BMT Bina Ihsanul Fikri adalah salah satu BMT di Yogyakarta, yang
sebagaimana BMT pada umumnya berorientasi pada upaya peningkatan kesejahteraan
anggota dan masyarakat. Selama ini BMT Bina Ihsanul Fikri dalam kaitannya
dengan nasabah, telah melakukan dua kegiatan, yaitu menabung atau menitip dan
meminjamkan dana (uang).
BMT Bina Ihsanul fikri telah memberikan bantuan pembiayaan dalam bentuk fasilitas pembiayaan mudharabah (bagi hasil), yang sedapat
mungkin diharapkan dapat meningkatkan kesejahteraan nasabahnya.
Dalam menjalin beberapa ketentuan transaksi antara BMT dan nasabah,
sistem mudharabah telah mengatur
beberapa hal yang berkaitan dengan mekanisme kesepakatan (akad) pembiayaan mudharabah dan mekanisme pelaksanaan
bagi hasil. Aturan mengenai hal itu tentu saja secara teoritis berkiblat pada
perspektif literatur fiqh klasik muamallah
tentang mudharabah yang kemudian
direaktualisasikan oleh para praktisi dan akademisi perbankan syariah
kontemporer.
Karena dalam masyarakat banyak muncul asumsi bahwa BMT dan lembaga
keuangan syariah lainnya sama saja dengan lembaga keuangan konvensional
lainnya, maka penelitian ini dibuat guna mencari solusi alternatif bagi
permasalahan tersebut, serta untuk mengetahui apakah para nasabah memahami
konsep pembiayaan mudharabah baik dari segi pemahaman arti akad maupun sistem
nisbah bagi hasilnya, sekaligus dalam rangka membangun sistem transaksi ekonomi
yang Islami (berkeadilan) dalam sebuah lembaga keuangan.
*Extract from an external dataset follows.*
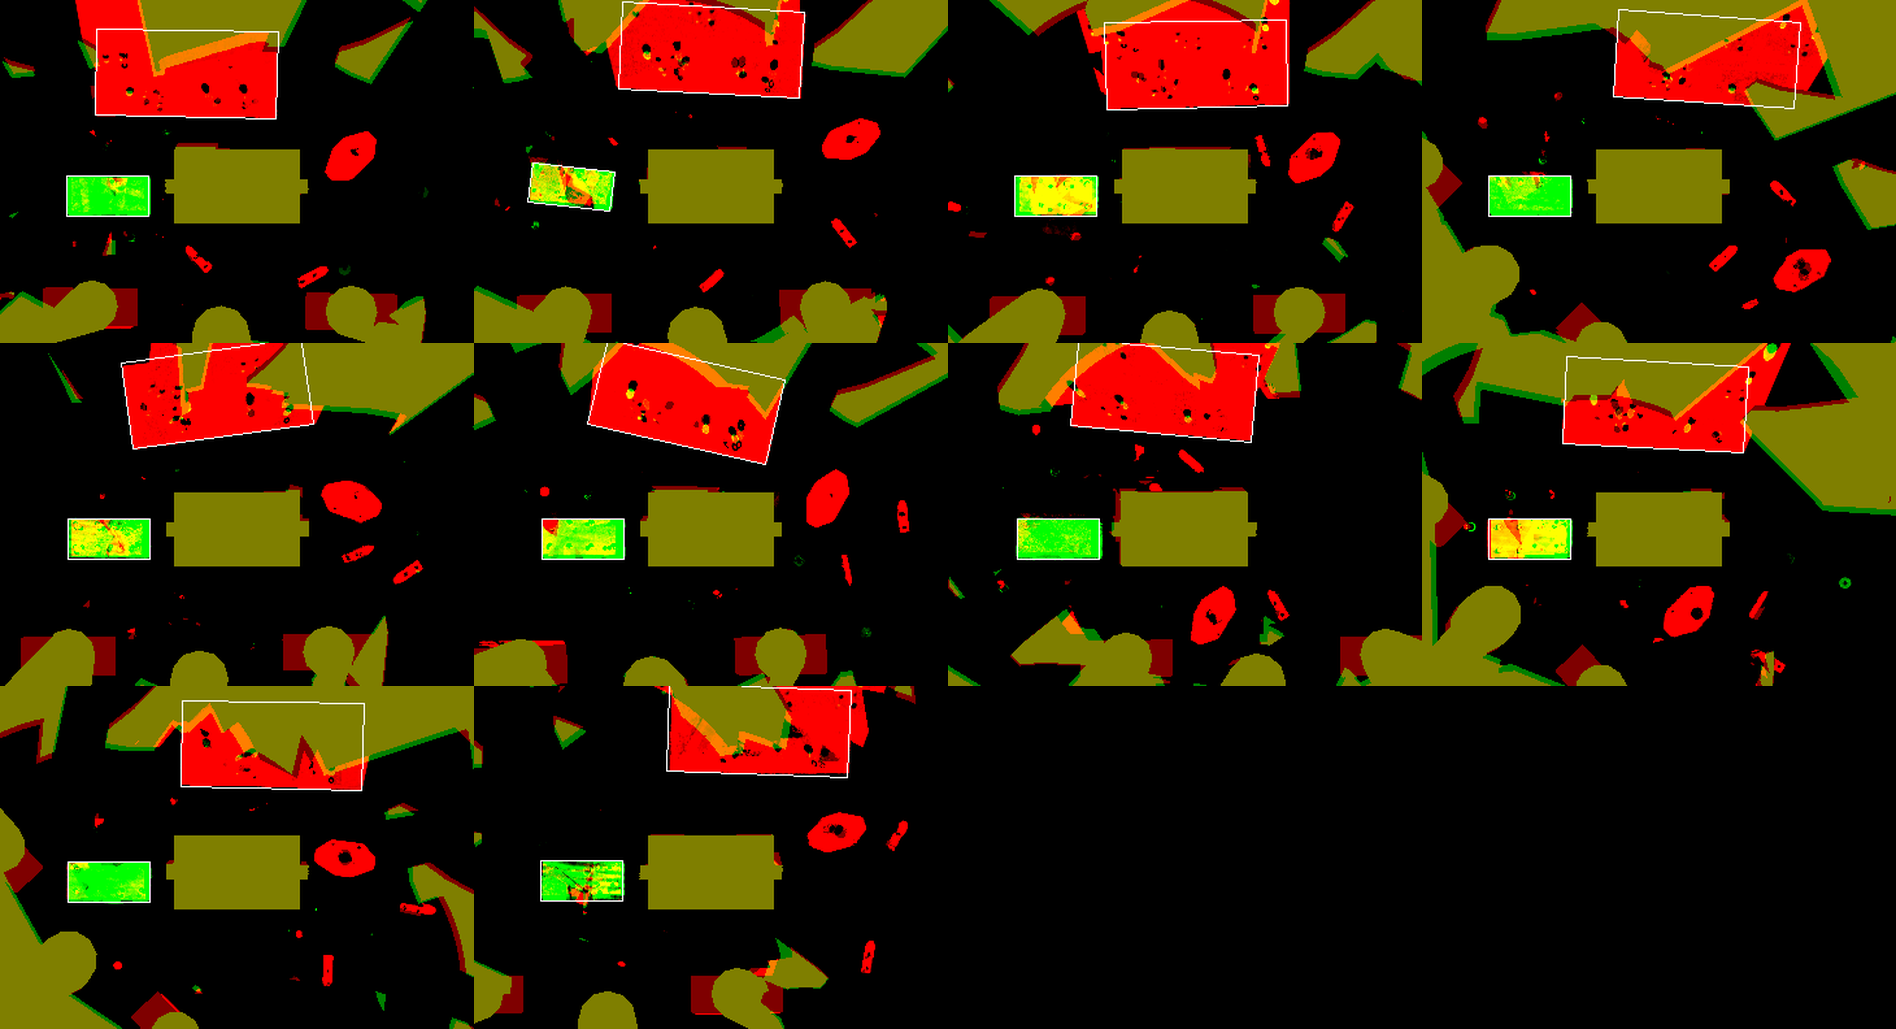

[1] Adiwarman Karim, Bank Islam :
Analisis Fiqh dan Keuangan, (Jakarta ,
IIIT Indonesia , 2003) Ed.I Cet I, hal.
40.
[2] Ibid, hal 43
[3] Mudharabah disebut juga qiradh atau muqaradah. Makna keduanya sama. Mudharabah
adalah istilah yang digunakan di Irak, sedangkan istilah qiradh digunakan oleh masyarakat Hijaz. (Adiwarman A Karim, 2004, Bank Islam : Analisis Fiqih dan Keuangan,
Edisi 2, PT Raja Grafindo, Jakarta ).
[4] Al Jaziri, Kitab al- fiqh
‘ala mazahib al- Arba’ah, Juz III, (Beirut : Dar al-Fikr, 1990), hal.34
[5] Musthafa Ahmad Az Zarqa, al
fiqh fi Tsubih al Jadi (Beirut, Dar-al Fikr,1989) juz I hal. 55.
[6] Ghufron A Mas’adi, Fiqih
Muamalah Kontekstual, cet.1, (Jakarta
: Raja Grafindo Persada,2002), hal. 77.